Le 10 mai est une date redoutable pour notre pays. Croisons aujourd’hui les doigts. Mais ce jour maudit a déjà frappé à trois reprises au siècle dernier. À chaque fois, la France a eu le plus grand mal à s’en remettre. C’est le 10 mai 1940, que commença avec l’offensive allemande la défaite la plus humiliante, le désastre militaire le plus sombre de notre histoire. C’est un 10 mai que les jeunes d’un pays riche qui était, de loin, le plus dynamique et le plus important d’Europe, ont érigé la première barricade sous prétexte que la France s’ennuyait, selon l’éditorialiste du Monde. C’était en 1968, et des groupes irresponsables allaient gâcher l’œuvre de redressement opérée par le Général De Gaulle, le conduire au départ, un an plus tard, avec une ingratitude inouïe, et laisser dans l’esprit des imbéciles l’idée que cette agitation stérile était une révolution importante. Enfin, le 10 mai 1981, un ambitieux parvenait à ses fins en devenant Président de la République. Extrémiste de droite, avant guerre, vichyste jusqu’à ce que Stalingrad fasse basculer la victoire d’un camp à l’autre, résistant dès lors, puis politicien professionnel de la IVe République, cet homme voulait un pouvoir dont il abusa. Il imposa au pays des réformes à contre-temps dont nous n’avons toujours pas réparé les conséquences : temps de travail insuffisant, dépense publique excessive, prélèvements obligatoires asphyxiants, chômage de masse, lourdeur administrative, corruption de la vie politique. Le XXIe siècle va-t-il confirmer le sort qui marque cette date ? C’est un 10 mai, en 2001, que fut votée la la loi Taubira sur la traite transatlantique. Cette date lève-t-elle une malédiction ou la prolonge-t-elle ?

“Que penser d’une loi qui a des conséquences pénales et qui définit de manière rétroactive comme « crimes contre l’humanité », ce concept juridique de 1945, des faits vieux de plusieurs siècles ?”

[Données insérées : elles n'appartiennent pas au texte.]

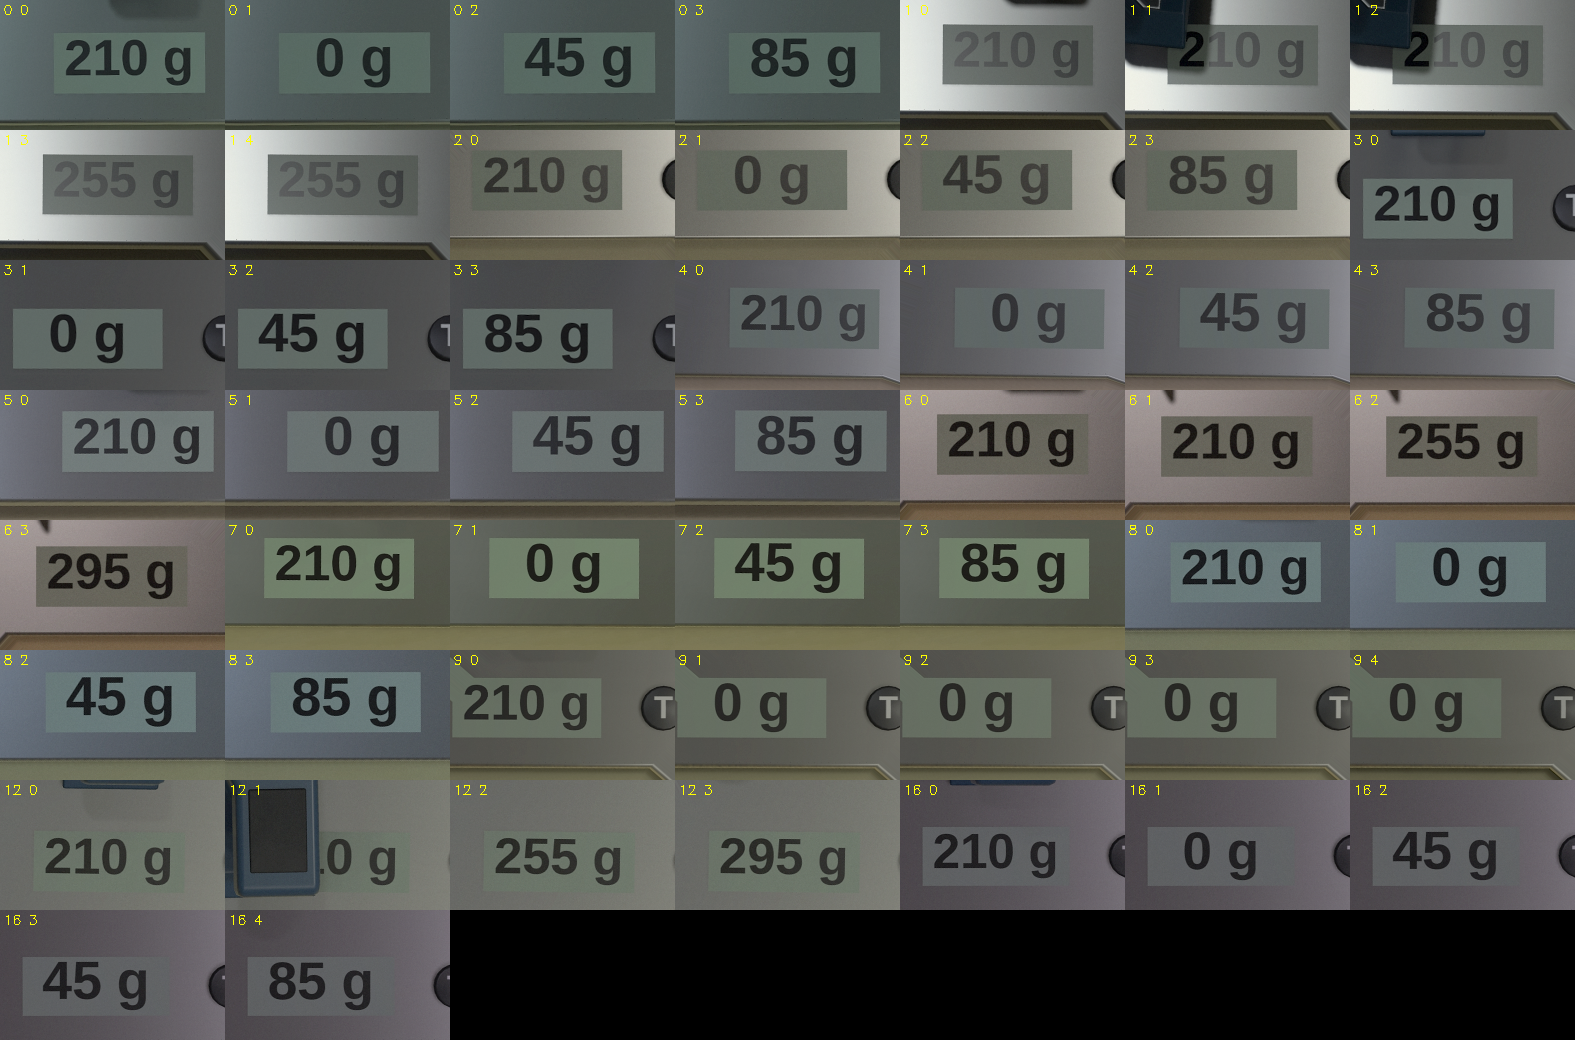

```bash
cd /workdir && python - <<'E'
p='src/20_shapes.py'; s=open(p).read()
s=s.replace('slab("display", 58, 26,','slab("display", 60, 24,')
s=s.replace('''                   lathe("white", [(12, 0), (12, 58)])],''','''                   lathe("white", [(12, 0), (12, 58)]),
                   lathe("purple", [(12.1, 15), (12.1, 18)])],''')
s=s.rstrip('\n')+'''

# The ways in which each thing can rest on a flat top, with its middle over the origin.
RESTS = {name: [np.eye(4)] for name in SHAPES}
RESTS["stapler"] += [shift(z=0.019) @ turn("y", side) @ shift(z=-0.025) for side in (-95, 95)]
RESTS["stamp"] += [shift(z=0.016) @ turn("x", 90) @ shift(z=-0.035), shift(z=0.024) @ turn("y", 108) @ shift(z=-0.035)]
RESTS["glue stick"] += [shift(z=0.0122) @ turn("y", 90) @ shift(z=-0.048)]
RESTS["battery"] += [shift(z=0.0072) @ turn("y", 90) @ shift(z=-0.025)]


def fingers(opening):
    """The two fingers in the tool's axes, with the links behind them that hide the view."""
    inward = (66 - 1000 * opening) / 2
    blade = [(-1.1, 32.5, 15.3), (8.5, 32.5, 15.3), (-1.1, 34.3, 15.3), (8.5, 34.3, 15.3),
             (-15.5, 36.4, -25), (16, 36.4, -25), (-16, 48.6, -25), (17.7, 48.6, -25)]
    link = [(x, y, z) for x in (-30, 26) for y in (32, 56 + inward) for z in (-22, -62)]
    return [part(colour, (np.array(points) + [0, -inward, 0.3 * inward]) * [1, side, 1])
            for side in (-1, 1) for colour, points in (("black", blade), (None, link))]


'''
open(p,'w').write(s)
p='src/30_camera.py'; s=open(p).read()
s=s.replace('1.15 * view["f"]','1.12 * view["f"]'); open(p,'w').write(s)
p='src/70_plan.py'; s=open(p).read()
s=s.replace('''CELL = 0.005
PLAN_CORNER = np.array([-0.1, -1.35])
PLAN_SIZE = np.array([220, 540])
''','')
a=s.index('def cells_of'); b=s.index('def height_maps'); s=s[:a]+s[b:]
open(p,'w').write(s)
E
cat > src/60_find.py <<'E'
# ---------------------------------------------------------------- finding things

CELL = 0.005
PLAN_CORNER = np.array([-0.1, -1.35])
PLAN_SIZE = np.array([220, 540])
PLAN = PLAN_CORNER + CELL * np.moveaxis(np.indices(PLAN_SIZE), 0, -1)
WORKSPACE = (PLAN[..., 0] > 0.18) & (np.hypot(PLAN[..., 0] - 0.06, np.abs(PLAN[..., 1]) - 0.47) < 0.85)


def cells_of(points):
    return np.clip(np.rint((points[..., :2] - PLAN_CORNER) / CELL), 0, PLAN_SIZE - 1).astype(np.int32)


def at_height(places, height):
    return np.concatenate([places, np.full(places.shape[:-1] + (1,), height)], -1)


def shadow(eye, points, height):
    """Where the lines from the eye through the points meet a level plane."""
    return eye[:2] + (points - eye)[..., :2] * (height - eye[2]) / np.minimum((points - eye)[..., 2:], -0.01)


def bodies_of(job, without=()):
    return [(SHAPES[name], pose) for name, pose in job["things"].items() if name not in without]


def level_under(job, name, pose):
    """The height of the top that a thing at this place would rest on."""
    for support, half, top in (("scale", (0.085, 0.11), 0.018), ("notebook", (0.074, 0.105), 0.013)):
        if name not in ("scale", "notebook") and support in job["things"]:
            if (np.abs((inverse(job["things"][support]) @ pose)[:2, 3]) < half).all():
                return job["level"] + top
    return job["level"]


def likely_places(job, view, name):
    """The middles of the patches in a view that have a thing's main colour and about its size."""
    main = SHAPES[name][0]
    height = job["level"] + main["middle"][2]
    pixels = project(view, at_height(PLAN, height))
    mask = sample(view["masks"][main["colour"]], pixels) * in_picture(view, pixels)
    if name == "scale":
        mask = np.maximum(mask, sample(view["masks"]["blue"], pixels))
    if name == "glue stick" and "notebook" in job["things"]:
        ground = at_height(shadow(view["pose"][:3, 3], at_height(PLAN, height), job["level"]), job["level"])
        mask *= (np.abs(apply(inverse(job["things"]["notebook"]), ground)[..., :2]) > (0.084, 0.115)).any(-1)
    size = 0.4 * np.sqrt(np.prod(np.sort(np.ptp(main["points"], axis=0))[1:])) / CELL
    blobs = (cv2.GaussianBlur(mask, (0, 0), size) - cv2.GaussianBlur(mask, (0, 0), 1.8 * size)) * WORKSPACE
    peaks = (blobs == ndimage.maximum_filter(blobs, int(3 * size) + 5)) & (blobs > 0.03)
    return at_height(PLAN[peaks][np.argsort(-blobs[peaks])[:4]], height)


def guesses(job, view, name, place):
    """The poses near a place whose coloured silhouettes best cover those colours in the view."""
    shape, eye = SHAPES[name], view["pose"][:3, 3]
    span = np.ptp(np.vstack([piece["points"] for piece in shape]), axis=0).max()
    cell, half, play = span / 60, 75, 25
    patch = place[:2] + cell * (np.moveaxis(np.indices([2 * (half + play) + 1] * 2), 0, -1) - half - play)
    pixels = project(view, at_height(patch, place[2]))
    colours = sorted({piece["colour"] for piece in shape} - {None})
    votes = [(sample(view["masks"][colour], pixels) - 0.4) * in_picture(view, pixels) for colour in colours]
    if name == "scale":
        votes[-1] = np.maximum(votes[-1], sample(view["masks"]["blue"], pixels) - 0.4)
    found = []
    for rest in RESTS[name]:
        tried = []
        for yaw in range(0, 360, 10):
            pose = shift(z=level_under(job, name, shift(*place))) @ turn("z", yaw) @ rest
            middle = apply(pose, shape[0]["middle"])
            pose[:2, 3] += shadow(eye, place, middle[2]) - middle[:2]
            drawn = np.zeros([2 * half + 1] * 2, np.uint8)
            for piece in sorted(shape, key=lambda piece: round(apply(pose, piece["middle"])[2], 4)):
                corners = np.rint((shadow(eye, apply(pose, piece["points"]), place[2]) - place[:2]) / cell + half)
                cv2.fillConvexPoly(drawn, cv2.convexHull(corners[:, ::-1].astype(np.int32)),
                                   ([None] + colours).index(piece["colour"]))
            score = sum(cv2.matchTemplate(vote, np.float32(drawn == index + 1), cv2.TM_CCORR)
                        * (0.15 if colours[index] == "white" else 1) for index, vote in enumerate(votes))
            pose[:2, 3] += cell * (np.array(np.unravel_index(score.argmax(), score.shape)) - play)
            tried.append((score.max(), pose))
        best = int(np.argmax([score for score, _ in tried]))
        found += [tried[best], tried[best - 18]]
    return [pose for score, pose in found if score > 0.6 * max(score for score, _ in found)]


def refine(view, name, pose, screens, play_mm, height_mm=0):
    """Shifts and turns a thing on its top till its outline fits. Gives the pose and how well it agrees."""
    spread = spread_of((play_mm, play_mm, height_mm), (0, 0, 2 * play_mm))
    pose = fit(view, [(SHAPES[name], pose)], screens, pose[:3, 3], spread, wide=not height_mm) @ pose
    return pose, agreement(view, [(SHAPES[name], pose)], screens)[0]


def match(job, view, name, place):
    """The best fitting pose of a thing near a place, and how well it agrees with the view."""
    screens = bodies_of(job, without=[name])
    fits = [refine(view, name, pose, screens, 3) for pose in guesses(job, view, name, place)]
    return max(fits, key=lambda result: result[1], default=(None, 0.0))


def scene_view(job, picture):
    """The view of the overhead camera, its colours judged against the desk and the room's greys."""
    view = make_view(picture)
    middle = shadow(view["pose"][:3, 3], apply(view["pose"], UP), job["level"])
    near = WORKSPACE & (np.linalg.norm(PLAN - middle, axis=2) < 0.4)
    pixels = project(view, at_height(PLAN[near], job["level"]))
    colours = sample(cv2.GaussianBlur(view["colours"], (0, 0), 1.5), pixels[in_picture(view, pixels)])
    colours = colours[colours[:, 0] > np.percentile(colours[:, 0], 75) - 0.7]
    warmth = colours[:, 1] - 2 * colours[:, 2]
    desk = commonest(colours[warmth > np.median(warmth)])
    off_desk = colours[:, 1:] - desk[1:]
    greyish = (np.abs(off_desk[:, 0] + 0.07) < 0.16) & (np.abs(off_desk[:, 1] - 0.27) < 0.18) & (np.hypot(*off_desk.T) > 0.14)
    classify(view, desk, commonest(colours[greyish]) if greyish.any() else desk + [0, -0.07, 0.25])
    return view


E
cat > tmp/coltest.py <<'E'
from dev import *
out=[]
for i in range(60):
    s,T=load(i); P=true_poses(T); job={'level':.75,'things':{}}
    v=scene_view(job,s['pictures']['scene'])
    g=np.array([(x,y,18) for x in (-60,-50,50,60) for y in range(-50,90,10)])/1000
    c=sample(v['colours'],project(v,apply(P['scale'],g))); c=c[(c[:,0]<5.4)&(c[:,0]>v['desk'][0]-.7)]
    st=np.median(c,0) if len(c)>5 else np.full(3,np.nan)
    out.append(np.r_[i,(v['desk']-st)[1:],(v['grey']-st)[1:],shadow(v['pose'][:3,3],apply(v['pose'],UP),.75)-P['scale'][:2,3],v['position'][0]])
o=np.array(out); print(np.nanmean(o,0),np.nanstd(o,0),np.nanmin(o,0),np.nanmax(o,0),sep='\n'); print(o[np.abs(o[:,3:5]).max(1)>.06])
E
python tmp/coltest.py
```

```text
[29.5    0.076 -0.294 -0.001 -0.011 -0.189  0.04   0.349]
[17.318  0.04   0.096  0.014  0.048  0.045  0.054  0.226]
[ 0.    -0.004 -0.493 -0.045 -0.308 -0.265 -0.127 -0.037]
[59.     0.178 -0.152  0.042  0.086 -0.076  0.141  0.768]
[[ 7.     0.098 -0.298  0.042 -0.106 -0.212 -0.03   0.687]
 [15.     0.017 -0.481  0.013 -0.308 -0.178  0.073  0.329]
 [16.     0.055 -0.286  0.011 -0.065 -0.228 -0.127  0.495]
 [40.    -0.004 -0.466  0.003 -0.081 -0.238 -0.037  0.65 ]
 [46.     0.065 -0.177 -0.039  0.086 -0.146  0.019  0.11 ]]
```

S’il s’agit de dénoncer l’esclavage et la traite des esclaves comme un crime contre l’humanité, on ne peut qu’approuver ce texte. Malheureusement, cette loi contient des dispositions nuisibles qu’il faut dénoncer. Ce texte est réducteur et discriminant. Pourquoi limite-t-il les faits incriminés dans l’espace (Océans atlantique et indien, Afrique et Amérique) et dans le temps ( à partir du XVe siècle) ? Pourquoi exclut-il, par exemple l’esclavage en Méditerranée, c’est-à-dire les Européens capturés par les Barbaresques ? Est-il conforme à la Constitution ? On peut en douter. Il contient des dispositions réglementaires qui ne peuvent faire l’objet d’un texte législatif, selon les articles 34 et 37 de la Constitution. Non seulement la loi n’a pas vocation à juger, à évaluer l’Histoire, mais encore elle n’a pas à déterminer le contenu des programmes scolaires. Je suis bien placé pour en parler puisque mon amendement sur le « rôle positif de la présence de la France outre-mer » et « la place éminente » à accorder « aux sacrifices des combattants de l’armée française issus de ces territoires » voté à quatre reprises par le Parlement a été déclassé et abrogé par le Conseil Constitutionnel à la demande de… Chirac ! On peut aussi s’inquiéter des conséquences de cette loi pour les libertés publiques et le fonctionnement de la justice. En effet, que penser d’une loi qui a des conséquences pénales et qui définit de manière rétroactive comme « crimes contre l’humanité », ce concept juridique de 1945, des faits vieux de plusieurs siècles ? En permettant à des associations, subventionnées, d’agir en justice contre des personnes, elle contribue à introduire de l’inégalité entre les justiciables. La première conséquence sera de susciter une autocensure, chez les historiens, par exemple. Ce texte a été une nouvelle restriction de la liberté d’expression, un nouveau resserrement de la liberté de la presse, une addition de plus à la loi de 1881 qui n’a cessé de multiplier les risques de la parole ou de l’écrit dans notre prétendu « pays des droits de l’homme ».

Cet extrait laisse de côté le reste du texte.